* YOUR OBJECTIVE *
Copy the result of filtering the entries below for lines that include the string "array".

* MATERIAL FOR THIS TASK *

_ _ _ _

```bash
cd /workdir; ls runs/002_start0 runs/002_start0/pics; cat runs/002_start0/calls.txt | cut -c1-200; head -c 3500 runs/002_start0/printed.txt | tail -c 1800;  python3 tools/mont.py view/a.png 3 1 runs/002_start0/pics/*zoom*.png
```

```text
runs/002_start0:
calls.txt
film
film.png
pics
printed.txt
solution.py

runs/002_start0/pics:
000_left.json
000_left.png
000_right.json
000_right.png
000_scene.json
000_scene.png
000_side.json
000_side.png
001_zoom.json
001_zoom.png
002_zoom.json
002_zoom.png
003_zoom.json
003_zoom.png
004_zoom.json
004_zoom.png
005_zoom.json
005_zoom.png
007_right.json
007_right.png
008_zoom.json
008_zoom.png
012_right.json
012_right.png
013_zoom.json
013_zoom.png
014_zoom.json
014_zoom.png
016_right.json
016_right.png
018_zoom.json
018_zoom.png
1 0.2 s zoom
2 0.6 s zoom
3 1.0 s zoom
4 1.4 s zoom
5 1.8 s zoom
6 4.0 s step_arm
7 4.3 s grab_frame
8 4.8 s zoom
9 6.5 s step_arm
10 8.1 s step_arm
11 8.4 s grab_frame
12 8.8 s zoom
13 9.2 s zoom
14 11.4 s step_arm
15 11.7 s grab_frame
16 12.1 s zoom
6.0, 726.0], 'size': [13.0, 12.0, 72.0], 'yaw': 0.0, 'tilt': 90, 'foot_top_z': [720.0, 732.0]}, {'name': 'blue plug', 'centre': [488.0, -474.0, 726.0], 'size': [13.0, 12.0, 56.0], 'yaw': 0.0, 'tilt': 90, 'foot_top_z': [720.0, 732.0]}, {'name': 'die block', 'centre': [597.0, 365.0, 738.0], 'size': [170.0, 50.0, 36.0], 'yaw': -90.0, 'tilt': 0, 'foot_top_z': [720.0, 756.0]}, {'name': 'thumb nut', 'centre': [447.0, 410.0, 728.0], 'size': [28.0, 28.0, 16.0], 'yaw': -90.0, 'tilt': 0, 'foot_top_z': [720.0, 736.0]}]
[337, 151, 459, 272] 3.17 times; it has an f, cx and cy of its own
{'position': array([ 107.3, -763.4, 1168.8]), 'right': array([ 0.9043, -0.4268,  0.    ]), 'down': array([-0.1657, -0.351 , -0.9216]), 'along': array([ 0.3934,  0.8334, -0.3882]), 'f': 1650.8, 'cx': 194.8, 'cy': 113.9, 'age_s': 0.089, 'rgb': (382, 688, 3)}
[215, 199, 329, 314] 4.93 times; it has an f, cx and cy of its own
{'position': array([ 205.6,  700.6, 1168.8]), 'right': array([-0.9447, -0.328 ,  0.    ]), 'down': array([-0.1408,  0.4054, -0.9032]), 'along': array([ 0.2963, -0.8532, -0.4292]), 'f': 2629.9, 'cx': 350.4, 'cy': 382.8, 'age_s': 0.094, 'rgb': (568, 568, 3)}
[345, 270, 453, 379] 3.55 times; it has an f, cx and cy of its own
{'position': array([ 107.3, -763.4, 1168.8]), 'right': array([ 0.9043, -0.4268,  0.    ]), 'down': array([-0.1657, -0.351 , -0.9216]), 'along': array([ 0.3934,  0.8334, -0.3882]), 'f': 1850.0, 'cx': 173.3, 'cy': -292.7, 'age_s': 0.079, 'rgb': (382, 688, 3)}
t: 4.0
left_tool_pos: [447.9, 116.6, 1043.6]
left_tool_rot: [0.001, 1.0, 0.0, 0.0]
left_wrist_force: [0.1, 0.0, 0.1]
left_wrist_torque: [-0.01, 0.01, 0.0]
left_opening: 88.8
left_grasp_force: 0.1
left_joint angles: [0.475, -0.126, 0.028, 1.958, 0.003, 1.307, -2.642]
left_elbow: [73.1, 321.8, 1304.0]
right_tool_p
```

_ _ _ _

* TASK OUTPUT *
{'position': array([ 107.3, -763.4, 1168.8]), 'right': array([ 0.9043, -0.4268,  0.    ]), 'down': array([-0.1657, -0.351 , -0.9216]), 'along': array([ 0.3934,  0.8334, -0.3882]), 'f': 1650.8, 'cx': 194.8, 'cy': 113.9, 'age_s': 0.089, 'rgb': (382, 688, 3)}
{'position': array([ 205.6,  700.6, 1168.8]), 'right': array([-0.9447, -0.328 ,  0.    ]), 'down': array([-0.1408,  0.4054, -0.9032]), 'along': array([ 0.2963, -0.8532, -0.4292]), 'f': 2629.9, 'cx': 350.4, 'cy': 382.8, 'age_s': 0.094, 'rgb': (568, 568, 3)}
{'position': array([ 107.3, -763.4, 1168.8]), 'right': array([ 0.9043, -0.4268,  0.    ]), 'down': array([-0.1657, -0.351 , -0.9216]), 'along': array([ 0.3934,  0.8334, -0.3882]), 'f': 1850.0, 'cx': 173.3, 'cy': -292.7, 'age_s': 0.079, 'rgb': (382, 688, 3)}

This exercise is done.